Epilog (part 2)

26.2K 2.1K 65
                                    


Spesial Tahun Baru

****

Pengajian itu berlangsung hingga pukul delapan malam, dan sampai semua orang itu pulang, kabar keberadaan Fajar belum juga mereka dapatkan.

Hampir semua anggota keluarga inti dari Senja dan Fajar berkumpul di kamar Senja yang ada di lantai dua Vila itu, beberapa saat setelah pengajian itu selesai. Senja yang sudah berganti pakaian, duduk di atas tempat tidur dengan pelukan Ana di sisi kirinya dan Widia di sisi lain. Kepalanya bersandar di pundak ibunya dengan berurai air mata.

Nessa pun terlihat di sana, dia tiba saat pengajian tadi dimulai. Saat ini dia hanya bisa duduk diam di samping ibunya sambil dalam hati berdoa dan berharap Tuhan mengembalikan kebahagiaan kakaknya.

Sementara Amira, dia duduk di sofa yang ada di kamar itu sambil menangis dengan Naina dan Nathan suaminya, yang duduk berdampingan di sampingnya. Sementara Christoph, dia terlihat mondar-mandir di tengah ruangan. Berkali-kali ia menghubungi Wardono, tapi lagi-lagi adik iparnya itu bilang, kalau keberadaan Fajar belum bisa ditemukan.

"Serahkan semuanya pada Tuhan, Sayang," kata Widia sambil mengelus pundak Senja yang terlihat lemas.

Senja mengangguk, tapi air matanya tetap mengalir di pipinya, dalam hati ia menjerit memohon pada Tuhan untuk keselamatan suaminya. Di saat bersamaan terdengar bunyi gaduh di lantai bawah, dan berhasil mengundang perhatian semua orang yang ada di kamar Senja.

Christoph segera mengarahkan tubuhnya siap keluar dari kamar Senja untuk mengecek keadaan di bawah. Namun, seketika langkahnya terhenti saat melihat sosok Fajar yang muncul di ambang pintu.

Baju Fajar terlihat kotor, tapi wajahnya cukup bersih, dia masih menggunakan kaus hijau tentara yang bernoda darah. Begitu pun dengan celana loreng yang membungkus pinggang hingga kakinya terlihat kotor bahkan terlihat sobek di bagian lututnya. Dia tidak menggunakan sepatu, mungkin sudah ia buka saat masuk ke dalam vila karena tidak ingin mengotori lantai.

"Oh Tuhan Yang Maha Kuasa." pekik Christoph, lalu berjalan mendekati Fajar untuk memeluknya.

Begitu pun dengan Amira, ia segera bangkit dari duduknya untuk melakukan hal yang sama dengan suaminya.

"Terimakasih Tuhan." bisik Amira di sela isak tangisnya. "Mama sangat mengkhawatirkanmu, Nak." lanjutnya saat memeluk Fajar.

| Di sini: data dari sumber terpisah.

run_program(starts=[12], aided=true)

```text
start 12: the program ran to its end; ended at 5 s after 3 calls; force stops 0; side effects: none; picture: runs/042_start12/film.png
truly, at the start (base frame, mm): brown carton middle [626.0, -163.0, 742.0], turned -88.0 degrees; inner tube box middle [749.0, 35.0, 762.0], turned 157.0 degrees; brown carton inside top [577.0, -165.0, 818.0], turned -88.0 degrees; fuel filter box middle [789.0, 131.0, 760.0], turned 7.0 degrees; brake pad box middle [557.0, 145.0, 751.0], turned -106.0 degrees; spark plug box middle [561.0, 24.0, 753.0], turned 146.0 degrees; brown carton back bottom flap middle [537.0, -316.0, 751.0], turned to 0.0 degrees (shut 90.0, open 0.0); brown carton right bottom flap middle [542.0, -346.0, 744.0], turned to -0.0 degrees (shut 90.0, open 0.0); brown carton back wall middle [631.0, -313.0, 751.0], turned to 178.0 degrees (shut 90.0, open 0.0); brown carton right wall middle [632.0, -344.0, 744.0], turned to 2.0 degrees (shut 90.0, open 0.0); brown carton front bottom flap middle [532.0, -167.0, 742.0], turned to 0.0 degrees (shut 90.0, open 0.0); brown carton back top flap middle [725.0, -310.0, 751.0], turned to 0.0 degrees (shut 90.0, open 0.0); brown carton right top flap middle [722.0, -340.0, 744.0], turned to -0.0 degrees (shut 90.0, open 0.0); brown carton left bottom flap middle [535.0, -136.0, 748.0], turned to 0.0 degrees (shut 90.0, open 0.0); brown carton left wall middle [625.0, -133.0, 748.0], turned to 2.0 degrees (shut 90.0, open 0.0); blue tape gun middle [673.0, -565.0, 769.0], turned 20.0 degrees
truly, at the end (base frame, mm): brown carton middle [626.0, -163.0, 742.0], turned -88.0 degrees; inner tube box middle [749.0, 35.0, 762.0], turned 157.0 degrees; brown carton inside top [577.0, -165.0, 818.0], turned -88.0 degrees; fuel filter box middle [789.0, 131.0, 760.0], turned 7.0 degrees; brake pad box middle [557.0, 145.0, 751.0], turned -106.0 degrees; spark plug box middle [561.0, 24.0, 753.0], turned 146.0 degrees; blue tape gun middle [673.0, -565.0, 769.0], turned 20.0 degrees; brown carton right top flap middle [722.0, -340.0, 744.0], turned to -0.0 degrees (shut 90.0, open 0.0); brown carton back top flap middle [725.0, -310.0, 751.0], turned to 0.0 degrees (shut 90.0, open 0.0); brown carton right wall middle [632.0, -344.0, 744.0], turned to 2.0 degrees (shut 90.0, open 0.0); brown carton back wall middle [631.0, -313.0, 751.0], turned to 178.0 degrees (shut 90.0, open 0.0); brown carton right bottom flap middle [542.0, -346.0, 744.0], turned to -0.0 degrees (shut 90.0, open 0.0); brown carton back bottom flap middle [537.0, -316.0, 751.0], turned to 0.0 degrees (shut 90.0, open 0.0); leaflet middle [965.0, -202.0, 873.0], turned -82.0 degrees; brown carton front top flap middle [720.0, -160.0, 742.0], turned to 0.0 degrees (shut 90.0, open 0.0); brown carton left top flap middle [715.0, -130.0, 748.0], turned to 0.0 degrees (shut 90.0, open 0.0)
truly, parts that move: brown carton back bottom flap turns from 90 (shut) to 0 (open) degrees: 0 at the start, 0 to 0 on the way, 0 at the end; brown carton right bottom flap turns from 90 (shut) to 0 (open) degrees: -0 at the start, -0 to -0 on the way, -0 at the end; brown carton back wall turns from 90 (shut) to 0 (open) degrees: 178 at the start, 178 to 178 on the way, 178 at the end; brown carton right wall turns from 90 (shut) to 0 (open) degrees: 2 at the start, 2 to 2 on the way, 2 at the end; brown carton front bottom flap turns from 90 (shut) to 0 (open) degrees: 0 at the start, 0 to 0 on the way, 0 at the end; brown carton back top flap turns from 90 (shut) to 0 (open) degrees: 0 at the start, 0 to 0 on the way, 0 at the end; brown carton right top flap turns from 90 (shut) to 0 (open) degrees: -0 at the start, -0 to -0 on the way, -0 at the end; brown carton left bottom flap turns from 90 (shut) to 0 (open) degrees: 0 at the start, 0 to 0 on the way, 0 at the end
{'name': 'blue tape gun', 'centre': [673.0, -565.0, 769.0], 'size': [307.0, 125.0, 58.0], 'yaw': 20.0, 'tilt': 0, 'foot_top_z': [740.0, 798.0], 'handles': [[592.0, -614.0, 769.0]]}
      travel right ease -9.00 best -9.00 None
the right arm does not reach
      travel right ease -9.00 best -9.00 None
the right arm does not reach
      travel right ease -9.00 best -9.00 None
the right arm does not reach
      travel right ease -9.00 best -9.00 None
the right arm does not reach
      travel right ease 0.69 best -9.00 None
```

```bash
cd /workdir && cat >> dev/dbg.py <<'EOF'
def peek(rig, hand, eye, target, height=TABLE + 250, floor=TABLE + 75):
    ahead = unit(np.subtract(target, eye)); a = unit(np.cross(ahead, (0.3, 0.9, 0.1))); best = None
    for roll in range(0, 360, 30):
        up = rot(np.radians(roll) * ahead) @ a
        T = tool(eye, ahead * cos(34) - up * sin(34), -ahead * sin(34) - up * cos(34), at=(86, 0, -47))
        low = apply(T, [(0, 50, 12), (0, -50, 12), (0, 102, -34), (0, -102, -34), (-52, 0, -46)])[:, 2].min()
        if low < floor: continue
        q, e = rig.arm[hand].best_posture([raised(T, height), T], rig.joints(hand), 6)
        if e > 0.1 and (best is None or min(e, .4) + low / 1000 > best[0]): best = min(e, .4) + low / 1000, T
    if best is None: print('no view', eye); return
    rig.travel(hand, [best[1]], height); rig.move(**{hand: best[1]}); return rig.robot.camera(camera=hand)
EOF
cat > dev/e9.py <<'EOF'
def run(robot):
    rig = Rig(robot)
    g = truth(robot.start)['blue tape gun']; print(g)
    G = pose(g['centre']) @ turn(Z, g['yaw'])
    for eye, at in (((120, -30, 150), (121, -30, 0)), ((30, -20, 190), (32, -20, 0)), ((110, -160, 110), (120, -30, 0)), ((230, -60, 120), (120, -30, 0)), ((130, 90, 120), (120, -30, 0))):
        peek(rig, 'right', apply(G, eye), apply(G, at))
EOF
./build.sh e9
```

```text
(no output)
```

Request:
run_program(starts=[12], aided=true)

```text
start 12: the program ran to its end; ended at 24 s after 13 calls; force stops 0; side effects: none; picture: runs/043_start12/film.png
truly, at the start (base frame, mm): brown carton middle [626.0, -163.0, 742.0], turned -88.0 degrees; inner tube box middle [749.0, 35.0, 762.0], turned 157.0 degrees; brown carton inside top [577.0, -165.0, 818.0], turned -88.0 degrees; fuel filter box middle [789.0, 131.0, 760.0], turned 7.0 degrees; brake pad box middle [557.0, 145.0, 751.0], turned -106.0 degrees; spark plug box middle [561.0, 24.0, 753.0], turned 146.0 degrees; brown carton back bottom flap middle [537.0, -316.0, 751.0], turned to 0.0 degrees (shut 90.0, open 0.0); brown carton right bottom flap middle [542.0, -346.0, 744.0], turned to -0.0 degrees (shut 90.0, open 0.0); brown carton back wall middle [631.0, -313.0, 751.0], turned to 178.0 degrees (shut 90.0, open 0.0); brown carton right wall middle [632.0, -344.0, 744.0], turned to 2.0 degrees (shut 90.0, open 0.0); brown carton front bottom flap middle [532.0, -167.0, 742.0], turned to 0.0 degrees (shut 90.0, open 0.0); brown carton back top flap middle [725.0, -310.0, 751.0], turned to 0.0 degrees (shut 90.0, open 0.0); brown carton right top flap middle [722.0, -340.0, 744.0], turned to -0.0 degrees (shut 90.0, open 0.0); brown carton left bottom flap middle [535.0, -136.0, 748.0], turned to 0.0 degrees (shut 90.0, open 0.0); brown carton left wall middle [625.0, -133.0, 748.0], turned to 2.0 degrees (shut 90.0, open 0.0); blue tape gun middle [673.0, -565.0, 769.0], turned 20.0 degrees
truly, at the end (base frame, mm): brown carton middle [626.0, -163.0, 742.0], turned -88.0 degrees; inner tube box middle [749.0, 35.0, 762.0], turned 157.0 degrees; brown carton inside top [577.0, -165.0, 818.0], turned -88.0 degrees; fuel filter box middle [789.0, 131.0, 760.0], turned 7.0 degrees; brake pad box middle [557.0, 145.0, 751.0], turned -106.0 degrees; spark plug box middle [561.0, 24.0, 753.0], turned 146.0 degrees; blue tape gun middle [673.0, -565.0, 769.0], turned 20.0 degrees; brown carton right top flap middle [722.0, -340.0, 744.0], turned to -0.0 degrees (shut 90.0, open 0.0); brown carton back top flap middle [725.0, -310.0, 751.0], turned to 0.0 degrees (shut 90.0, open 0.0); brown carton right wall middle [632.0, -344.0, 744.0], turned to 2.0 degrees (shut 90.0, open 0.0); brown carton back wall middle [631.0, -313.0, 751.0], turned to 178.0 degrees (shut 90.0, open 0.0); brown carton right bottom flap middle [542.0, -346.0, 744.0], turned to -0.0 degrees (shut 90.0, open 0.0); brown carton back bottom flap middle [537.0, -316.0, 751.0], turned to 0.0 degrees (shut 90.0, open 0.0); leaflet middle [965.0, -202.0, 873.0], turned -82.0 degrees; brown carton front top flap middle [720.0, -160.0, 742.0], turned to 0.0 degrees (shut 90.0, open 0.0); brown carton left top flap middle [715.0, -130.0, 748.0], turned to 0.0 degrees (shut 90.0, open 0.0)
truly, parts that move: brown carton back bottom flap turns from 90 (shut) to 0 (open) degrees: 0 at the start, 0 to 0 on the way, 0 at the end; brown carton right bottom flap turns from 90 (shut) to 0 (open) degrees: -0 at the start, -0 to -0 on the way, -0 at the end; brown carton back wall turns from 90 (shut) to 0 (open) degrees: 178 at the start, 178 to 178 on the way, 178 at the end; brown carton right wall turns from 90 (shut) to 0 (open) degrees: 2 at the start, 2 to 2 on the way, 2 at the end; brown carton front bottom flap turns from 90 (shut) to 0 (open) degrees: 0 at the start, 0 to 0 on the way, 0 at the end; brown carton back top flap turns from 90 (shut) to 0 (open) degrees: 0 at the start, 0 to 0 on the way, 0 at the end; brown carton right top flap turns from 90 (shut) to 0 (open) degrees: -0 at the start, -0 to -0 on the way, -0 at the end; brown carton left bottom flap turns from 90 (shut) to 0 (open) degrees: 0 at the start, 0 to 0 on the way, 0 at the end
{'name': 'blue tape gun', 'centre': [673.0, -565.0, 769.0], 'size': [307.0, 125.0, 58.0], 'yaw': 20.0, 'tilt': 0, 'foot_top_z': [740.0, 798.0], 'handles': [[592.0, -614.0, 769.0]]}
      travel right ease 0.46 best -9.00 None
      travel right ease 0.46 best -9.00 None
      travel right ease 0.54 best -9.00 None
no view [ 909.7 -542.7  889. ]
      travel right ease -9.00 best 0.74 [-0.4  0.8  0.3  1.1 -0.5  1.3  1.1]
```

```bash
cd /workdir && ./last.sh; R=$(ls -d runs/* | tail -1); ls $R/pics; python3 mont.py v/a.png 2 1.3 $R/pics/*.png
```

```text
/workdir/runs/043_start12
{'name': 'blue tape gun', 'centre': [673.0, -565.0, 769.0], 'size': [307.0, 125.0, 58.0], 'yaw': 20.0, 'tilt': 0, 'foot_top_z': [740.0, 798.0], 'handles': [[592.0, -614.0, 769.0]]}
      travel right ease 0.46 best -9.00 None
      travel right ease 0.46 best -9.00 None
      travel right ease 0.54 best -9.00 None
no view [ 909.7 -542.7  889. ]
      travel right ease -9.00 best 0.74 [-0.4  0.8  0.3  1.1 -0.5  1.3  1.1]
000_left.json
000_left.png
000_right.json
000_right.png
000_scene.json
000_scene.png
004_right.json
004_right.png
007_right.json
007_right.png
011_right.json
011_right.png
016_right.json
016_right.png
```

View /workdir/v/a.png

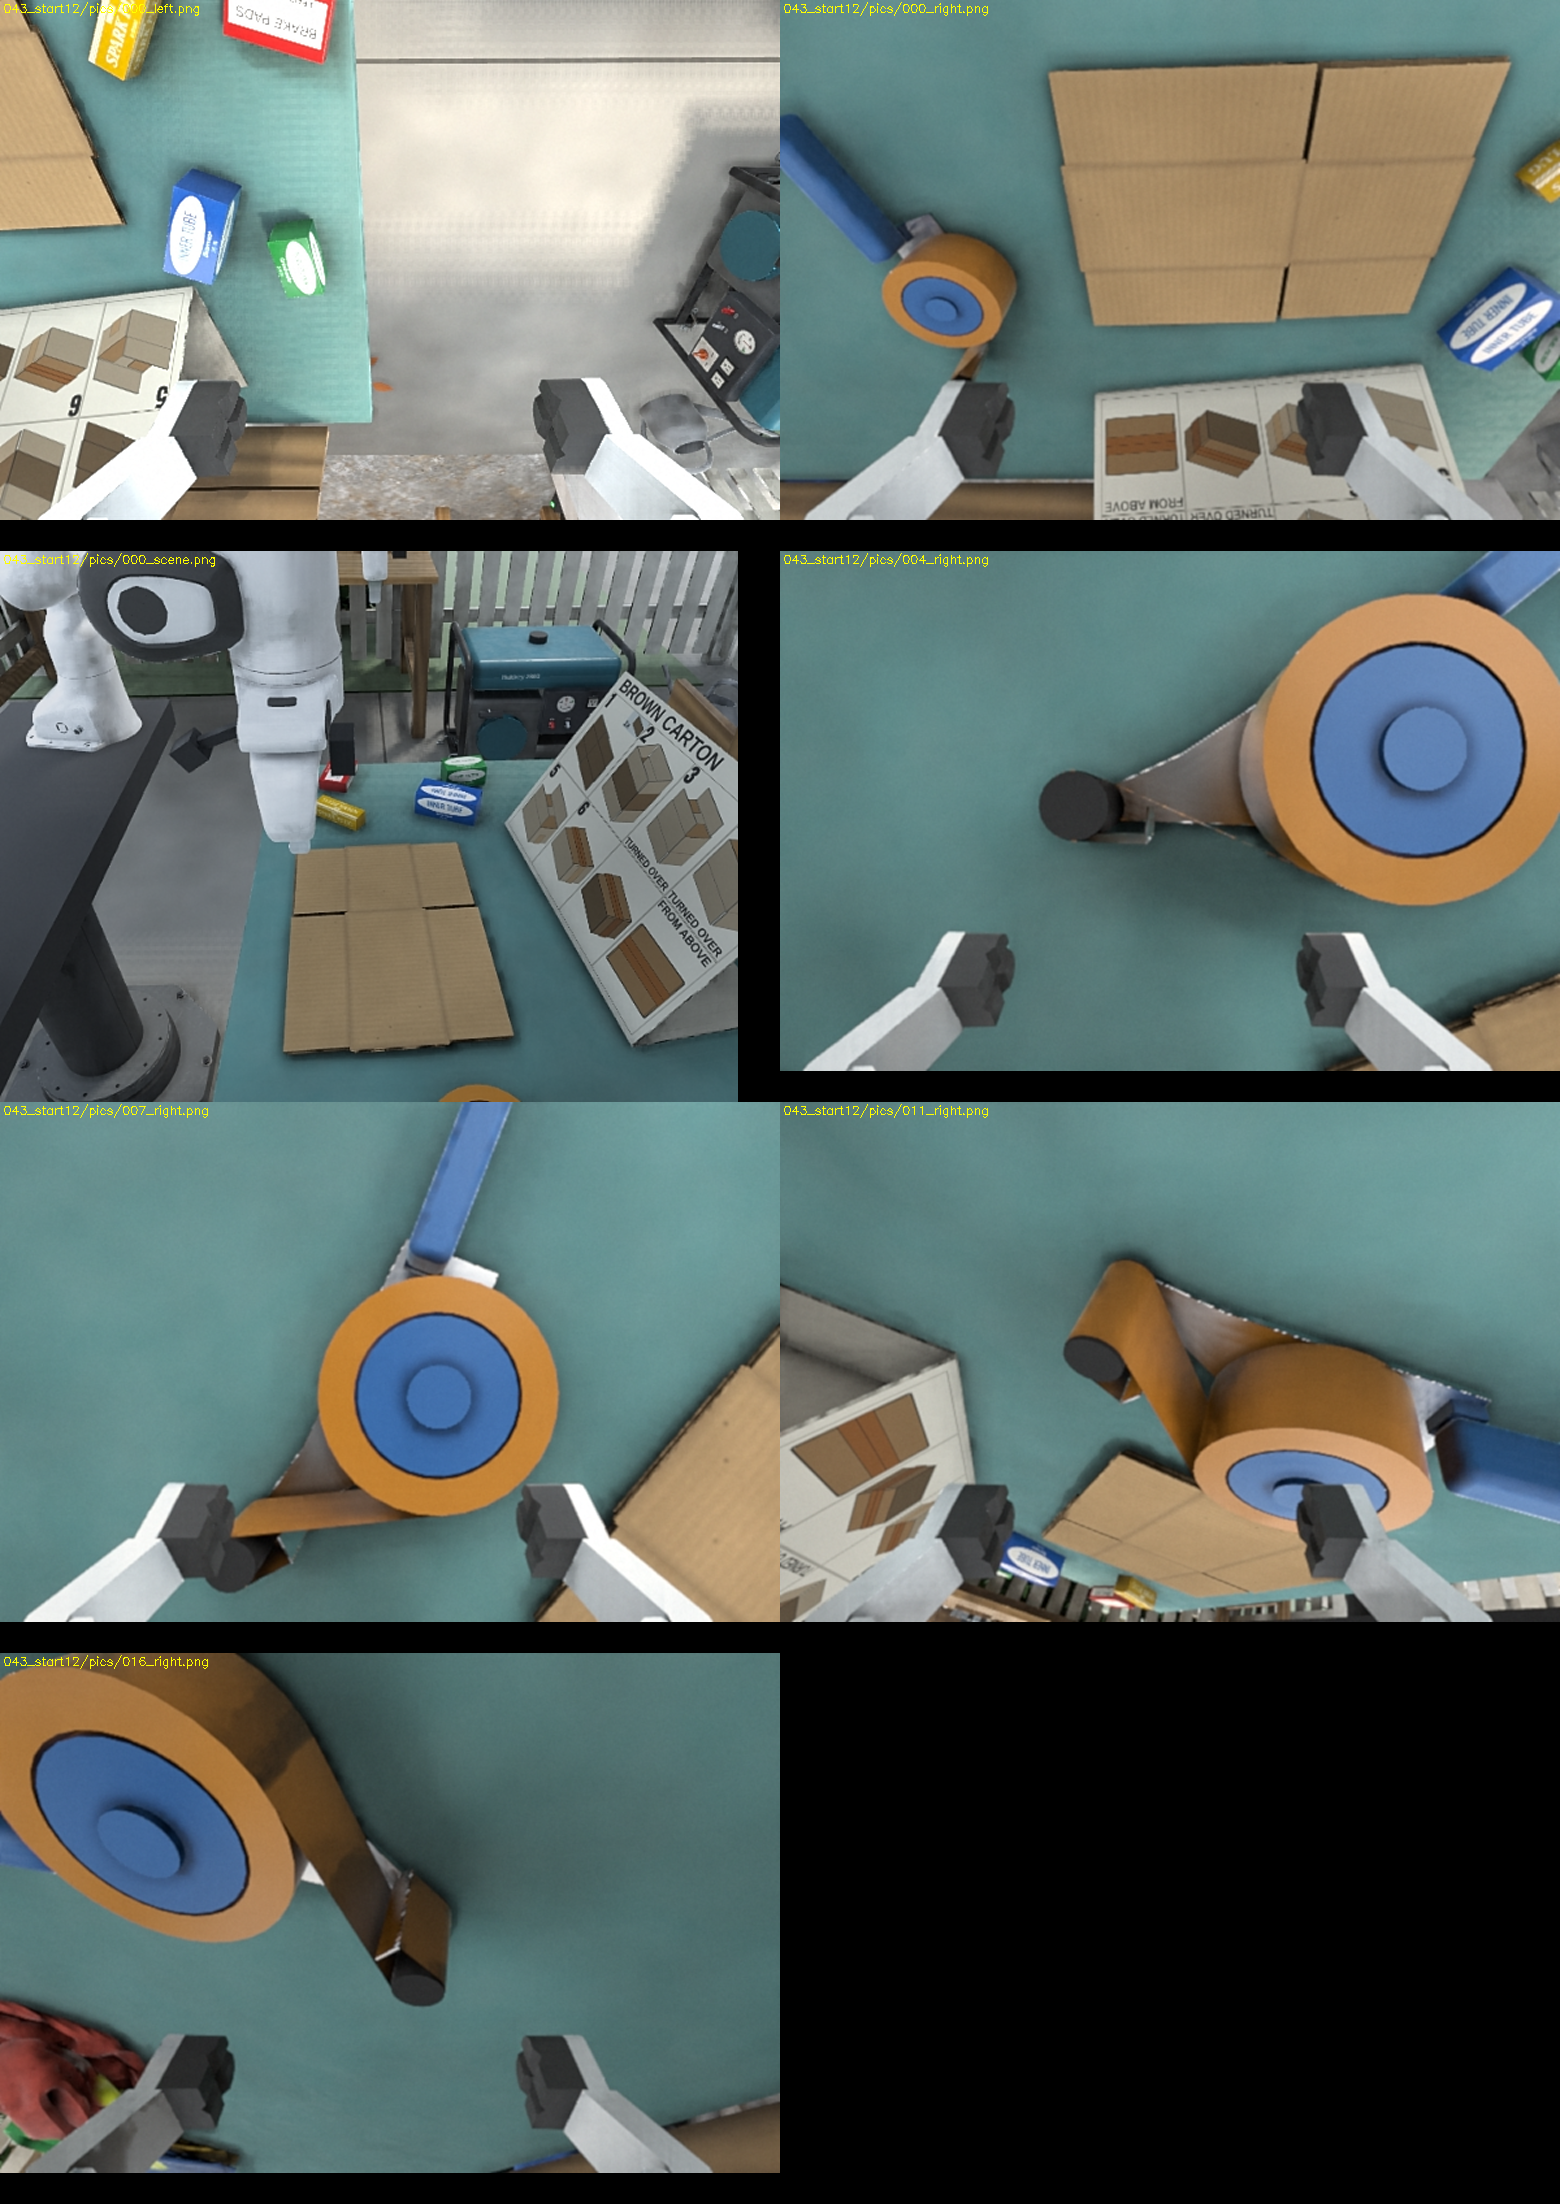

"Sudah kubilang, jangan pernah khawatir, Mam. Tuhan selalu memberiku keselamatan. Bahkan, untuk pertempuran yang lebih besar dari yang baru saja aku lakukan, seperti pertempuran di Aceh bahkan di Lebanon." kata Fajar, sambil menggoyang-goyangkan tubuh Amira yang ada dalam pelukannya

"Kenapa tidak memberi kabar, itu yang membuat Mama khawatir?"

"Aku dan pasukan berada di hutan selama tiga hari tiga malam, tidak ada koneksi jaringan seluler dan aliran listrik di sana, dan tentu saja hal itu sukses membuat ponselku menjadi barang tak berguna." jawab Fajar sedikit melonggarkan pelukannya untuk menatap wajah ibunya.

"Separah itukah?"tanya Amira dengan menunjukan kengerian di wajahnya.

"Intinya, kami ada di sebuah antah berantah yang bahkan, untuk bertahan hidup pun kami hanya mengkonsumsi flora dan fauna yang hidup di sana."

"Mama seperti tak memiliki jantung, saat mengetahui kamu tak ada dalam kelompok prajurit yang selamat."

Air mata Amira mengalir deras, saat berbicara dan tangan Fajar terulur untuk menghapusnya, sambil berkata, "setelah memastikan semua musuh terpukul mundur, yang ada dalam pikiranku hanyalah pulang untuk acara besok, Mam. Karena jika aku terlambat maka acara besok bisa gagal dan tentu saja hal itu membuat semua orang kecewa, untuk itu aku pulang secepat yang aku bisa. Dan tak sempat untuk sekedar menelepon kalian."